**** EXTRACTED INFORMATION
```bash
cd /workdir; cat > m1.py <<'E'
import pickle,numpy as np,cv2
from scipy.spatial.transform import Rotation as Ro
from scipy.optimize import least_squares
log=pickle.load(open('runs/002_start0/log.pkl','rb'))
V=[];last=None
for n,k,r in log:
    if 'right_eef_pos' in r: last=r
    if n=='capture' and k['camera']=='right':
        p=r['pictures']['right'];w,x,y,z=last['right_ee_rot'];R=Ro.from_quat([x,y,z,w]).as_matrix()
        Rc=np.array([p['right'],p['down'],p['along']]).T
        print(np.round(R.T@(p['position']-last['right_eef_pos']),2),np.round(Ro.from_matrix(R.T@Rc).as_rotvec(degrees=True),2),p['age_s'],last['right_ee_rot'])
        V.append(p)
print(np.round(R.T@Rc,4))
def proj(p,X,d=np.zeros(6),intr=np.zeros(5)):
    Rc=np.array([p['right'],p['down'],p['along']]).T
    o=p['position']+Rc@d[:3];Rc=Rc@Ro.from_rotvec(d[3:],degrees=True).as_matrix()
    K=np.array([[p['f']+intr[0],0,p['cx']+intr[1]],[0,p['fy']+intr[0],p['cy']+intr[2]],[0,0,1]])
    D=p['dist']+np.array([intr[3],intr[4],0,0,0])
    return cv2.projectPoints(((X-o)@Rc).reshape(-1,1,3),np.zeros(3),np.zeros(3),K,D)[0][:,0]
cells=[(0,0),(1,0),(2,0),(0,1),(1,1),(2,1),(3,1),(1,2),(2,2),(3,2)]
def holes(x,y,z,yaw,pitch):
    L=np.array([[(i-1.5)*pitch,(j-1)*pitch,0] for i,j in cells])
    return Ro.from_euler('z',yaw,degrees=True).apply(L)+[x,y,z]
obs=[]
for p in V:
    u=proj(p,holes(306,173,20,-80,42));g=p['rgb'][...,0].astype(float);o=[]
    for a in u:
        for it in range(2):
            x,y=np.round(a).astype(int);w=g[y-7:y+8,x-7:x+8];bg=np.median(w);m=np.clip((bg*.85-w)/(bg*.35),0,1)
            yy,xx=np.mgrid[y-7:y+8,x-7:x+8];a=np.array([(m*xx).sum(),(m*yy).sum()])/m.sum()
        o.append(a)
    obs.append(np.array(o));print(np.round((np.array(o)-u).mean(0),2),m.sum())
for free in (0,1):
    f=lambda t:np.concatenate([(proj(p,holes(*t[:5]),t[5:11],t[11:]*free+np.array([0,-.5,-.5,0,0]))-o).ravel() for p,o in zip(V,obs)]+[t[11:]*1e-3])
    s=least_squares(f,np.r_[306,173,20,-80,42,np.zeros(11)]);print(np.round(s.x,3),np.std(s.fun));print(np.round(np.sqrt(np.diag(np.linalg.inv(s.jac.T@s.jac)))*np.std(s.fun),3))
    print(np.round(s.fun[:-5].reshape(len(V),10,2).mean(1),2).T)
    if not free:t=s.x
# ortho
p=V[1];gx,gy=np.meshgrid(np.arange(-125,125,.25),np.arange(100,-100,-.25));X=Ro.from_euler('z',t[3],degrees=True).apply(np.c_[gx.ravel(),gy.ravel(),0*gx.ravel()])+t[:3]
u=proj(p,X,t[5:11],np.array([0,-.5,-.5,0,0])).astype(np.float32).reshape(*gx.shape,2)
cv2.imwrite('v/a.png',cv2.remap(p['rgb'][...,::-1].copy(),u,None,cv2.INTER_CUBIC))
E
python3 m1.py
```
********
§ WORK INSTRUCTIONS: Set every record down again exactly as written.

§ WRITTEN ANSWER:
```bash
cd /workdir; cat > m1.py <<'E'
import pickle,numpy as np,cv2
from scipy.spatial.transform import Rotation as Ro
from scipy.optimize import least_squares
log=pickle.load(open('runs/002_start0/log.pkl','rb'))
V=[];last=None
for n,k,r in log:
    if 'right_eef_pos' in r: last=r
    if n=='capture' and k['camera']=='right':
        p=r['pictures']['right'];w,x,y,z=last['right_ee_rot'];R=Ro.from_quat([x,y,z,w]).as_matrix()
        Rc=np.array([p['right'],p['down'],p['along']]).T
        print(np.round(R.T@(p['position']-last['right_eef_pos']),2),np.round(Ro.from_matrix(R.T@Rc).as_rotvec(degrees=True),2),p['age_s'],last['right_ee_rot'])
        V.append(p)
print(np.round(R.T@Rc,4))
def proj(p,X,d=np.zeros(6),intr=np.zeros(5)):
    Rc=np.array([p['right'],p['down'],p['along']]).T
    o=p['position']+Rc@d[:3];Rc=Rc@Ro.from_rotvec(d[3:],degrees=True).as_matrix()
    K=np.array([[p['f']+intr[0],0,p['cx']+intr[1]],[0,p['fy']+intr[0],p['cy']+intr[2]],[0,0,1]])
    D=p['dist']+np.array([intr[3],intr[4],0,0,0])
    return cv2.projectPoints(((X-o)@Rc).reshape(-1,1,3),np.zeros(3),np.zeros(3),K,D)[0][:,0]
cells=[(0,0),(1,0),(2,0),(0,1),(1,1),(2,1),(3,1),(1,2),(2,2),(3,2)]
def holes(x,y,z,yaw,pitch):
    L=np.array([[(i-1.5)*pitch,(j-1)*pitch,0] for i,j in cells])
    return Ro.from_euler('z',yaw,degrees=True).apply(L)+[x,y,z]
obs=[]
for p in V:
    u=proj(p,holes(306,173,20,-80,42));g=p['rgb'][...,0].astype(float);o=[]
    for a in u:
        for it in range(2):
            x,y=np.round(a).astype(int);w=g[y-7:y+8,x-7:x+8];bg=np.median(w);m=np.clip((bg*.85-w)/(bg*.35),0,1)
            yy,xx=np.mgrid[y-7:y+8,x-7:x+8];a=np.array([(m*xx).sum(),(m*yy).sum()])/m.sum()
        o.append(a)
    obs.append(np.array(o));print(np.round((np.array(o)-u).mean(0),2),m.sum())
for free in (0,1):
    f=lambda t:np.concatenate([(proj(p,holes(*t[:5]),t[5:11],t[11:]*free+np.array([0,-.5,-.5,0,0]))-o).ravel() for p,o in zip(V,obs)]+[t[11:]*1e-3])
    s=least_squares(f,np.r_[306,173,20,-80,42,np.zeros(11)]);print(np.round(s.x,3),np.std(s.fun));print(np.round(np.sqrt(np.diag(np.linalg.inv(s.jac.T@s.jac)))*np.std(s.fun),3))
    print(np.round(s.fun[:-5].reshape(len(V),10,2).mean(1),2).T)
    if not free:t=s.x
# ortho
p=V[1];gx,gy=np.meshgrid(np.arange(-125,125,.25),np.arange(100,-100,-.25));X=Ro.from_euler('z',t[3],degrees=True).apply(np.c_[gx.ravel(),gy.ravel(),0*gx.ravel()])+t[:3]
u=proj(p,X,t[5:11],np.array([0,-.5,-.5,0,0])).astype(np.float32).reshape(*gx.shape,2)
cv2.imwrite('v/a.png',cv2.remap(p['rgb'][...,::-1].copy(),u,None,cv2.INTER_CUBIC))
E
python3 m1.py
```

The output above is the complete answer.